NATO declared that the attack on America constituted an attack on all its
members, but so far as is known, Britain is the only NATO country yet to
provide any material help. A typical French commentator is afraid that "the
blundering American giant may overreact." Germany's most prominent
television anchorman, Ulrich Wickert, writes that, while President Bush is
no murderer or terrorist, he and bin Laden have the same intolerant "thought
structures." Schoolteachers and lecturers in "peace studies" and of course
the novelist Gunter Grass are busy condemning American attacks on
Afghanistan, and accusing the United States of trying to remake the world to
suit itself. Italian prime minister Silvio Berlusconi uttered the
self-evident truth that "we should be confident of the superiority of our
civilization, which . . . guarantees respect for human rights and religion.
This respect certainly does not exist in Islamic countries." European
leaders bludgeoned Berlusconi until he qualified what he had said and
half-apologized. 
The propaganda war matters because we are in for another long haul, in which
the black arts of secret services must play a major part. Intelligence is
the only effective method for eliminating terror networks like al-Qaeda
already established throughout the West. Intelligence involves the
underworld of double-agents, collaborators, and informers, and runs the
risks of entrapment, blackmail, bribery, and murder. In extensive police
work in a dozen countries, hundreds of Islamic extremists have already been
arrested. In the Cold War, the testimony of defectors and Soviet dissidents
steadily influenced public opinion. The courageous writers Kanan Makiya and
Fouad Ajami and others can do the same for fellow Muslims victimized by
those who claim to speak and act for them.

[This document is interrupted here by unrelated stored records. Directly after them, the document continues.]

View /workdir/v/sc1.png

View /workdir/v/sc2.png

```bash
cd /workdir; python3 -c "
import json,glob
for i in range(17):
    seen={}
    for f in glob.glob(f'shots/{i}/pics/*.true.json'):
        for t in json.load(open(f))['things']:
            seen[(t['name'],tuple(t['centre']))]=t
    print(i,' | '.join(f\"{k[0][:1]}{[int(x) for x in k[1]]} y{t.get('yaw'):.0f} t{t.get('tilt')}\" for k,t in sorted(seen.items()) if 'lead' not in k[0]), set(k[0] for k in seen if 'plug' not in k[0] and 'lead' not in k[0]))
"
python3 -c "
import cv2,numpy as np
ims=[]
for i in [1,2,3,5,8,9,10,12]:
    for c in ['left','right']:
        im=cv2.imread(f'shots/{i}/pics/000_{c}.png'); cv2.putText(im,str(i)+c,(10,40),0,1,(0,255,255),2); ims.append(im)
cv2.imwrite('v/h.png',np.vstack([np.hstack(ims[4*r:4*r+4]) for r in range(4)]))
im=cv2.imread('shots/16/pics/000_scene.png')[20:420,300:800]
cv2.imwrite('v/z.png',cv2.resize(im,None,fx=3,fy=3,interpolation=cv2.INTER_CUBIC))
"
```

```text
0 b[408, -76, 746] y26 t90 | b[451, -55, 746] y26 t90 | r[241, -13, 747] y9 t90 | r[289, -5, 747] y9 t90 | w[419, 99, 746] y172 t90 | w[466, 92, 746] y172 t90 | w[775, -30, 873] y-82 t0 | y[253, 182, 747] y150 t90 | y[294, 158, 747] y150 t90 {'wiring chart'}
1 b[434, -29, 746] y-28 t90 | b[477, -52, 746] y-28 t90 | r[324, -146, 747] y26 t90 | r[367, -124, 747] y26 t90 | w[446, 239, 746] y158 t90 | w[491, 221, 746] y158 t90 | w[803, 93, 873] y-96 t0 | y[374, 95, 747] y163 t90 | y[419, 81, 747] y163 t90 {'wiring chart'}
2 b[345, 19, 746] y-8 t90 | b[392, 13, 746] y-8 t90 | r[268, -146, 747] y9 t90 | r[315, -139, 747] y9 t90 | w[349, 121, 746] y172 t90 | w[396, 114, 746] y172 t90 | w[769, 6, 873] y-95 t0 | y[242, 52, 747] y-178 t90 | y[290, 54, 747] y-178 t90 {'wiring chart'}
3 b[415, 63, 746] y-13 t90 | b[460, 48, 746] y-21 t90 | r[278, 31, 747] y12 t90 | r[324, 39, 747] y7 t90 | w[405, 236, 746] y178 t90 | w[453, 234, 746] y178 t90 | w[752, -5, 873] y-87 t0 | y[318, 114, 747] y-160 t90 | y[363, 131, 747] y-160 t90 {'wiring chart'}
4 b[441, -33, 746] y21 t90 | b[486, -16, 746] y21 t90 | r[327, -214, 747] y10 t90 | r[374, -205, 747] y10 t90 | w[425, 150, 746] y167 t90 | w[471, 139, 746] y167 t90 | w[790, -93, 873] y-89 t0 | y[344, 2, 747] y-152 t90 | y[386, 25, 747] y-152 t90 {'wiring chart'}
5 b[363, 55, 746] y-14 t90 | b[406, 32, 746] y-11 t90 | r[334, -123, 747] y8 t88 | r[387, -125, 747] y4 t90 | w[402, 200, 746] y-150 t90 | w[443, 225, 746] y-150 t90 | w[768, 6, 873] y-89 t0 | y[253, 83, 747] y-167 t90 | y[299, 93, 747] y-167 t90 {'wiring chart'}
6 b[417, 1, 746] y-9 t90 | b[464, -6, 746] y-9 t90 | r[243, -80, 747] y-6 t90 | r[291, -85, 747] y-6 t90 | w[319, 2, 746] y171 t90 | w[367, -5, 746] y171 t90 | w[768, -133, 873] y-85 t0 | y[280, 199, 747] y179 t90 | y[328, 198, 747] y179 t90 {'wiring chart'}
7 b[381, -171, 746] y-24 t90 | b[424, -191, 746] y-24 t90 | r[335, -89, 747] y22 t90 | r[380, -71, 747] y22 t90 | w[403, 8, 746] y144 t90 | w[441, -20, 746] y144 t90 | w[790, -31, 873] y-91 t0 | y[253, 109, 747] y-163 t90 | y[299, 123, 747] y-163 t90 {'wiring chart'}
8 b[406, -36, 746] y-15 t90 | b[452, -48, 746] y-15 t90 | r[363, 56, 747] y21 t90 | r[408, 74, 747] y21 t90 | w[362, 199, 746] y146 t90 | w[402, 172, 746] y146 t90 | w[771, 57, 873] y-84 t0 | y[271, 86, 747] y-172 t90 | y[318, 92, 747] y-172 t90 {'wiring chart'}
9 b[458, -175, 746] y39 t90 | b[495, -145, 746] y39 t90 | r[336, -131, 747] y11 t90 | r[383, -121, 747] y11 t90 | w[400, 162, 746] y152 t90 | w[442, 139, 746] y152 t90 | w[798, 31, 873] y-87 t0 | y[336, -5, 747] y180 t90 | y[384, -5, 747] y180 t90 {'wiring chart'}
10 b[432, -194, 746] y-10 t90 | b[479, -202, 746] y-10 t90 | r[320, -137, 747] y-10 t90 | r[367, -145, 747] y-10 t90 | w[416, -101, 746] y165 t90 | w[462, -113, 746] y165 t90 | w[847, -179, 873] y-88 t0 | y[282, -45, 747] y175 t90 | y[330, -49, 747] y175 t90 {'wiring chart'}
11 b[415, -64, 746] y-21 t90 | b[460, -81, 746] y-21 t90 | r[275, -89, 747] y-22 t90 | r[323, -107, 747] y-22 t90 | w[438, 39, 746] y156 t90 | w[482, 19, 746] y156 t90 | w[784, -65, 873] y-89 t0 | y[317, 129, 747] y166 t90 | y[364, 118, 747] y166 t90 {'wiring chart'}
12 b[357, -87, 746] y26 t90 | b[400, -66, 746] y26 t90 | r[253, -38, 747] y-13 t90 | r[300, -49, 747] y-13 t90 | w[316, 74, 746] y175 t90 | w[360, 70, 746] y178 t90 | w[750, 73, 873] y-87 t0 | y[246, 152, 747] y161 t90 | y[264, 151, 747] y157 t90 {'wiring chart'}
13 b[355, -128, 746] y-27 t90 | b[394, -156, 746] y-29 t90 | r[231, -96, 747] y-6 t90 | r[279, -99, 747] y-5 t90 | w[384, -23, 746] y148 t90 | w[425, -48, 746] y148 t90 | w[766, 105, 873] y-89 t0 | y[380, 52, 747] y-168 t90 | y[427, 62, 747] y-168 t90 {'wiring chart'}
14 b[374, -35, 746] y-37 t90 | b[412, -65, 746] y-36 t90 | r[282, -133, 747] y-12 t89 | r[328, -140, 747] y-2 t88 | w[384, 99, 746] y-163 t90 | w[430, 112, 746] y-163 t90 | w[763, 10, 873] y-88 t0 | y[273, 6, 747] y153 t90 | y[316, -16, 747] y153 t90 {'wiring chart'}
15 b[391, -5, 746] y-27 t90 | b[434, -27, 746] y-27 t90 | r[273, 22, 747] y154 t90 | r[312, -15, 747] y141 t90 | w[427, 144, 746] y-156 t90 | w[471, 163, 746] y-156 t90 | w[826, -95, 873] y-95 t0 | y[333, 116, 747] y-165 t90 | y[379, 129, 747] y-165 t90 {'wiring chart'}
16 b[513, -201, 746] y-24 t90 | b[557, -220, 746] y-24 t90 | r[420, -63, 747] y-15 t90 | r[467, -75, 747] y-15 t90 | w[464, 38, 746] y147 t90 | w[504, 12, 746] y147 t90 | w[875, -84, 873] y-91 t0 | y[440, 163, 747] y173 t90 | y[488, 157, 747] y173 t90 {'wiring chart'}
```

Much can go wrong. A military campaign in Afghanistan faces formidable
obstacles of terrain and climate. The Taliban may merge into an even more
brutal successor regime. Bin Laden may escape and live to fight another day.
Panicky pressure to establish a premature or badly defined Palestinian state
could well push Israel, Arafat, and the local Islamic extremists into a
three-cornered showdown with unforeseen consequences, perhaps even regional
war. Cowardly doublethink in Saudi Arabia or a coup by the mullahs in
Pakistan might force those countries into the sphere of Islamic extremism.
Unchecked, the misplaced defeatism of the Left is likely to demoralize
public opinion as it did before. 
Muslims have to define their identity for themselves; they alone can decide
what part Islam has to play in their lives. The political and social failure
of Muslim societies is not about to convert into success now or in the near
future; outsiders anyhow have no say in the matter. But not long ago, the
Free World created conditions in which people were able to liberate
themselves from Soviet tyranny, and it has the chance to do the same now for
those in the grip of another ideological tyranny.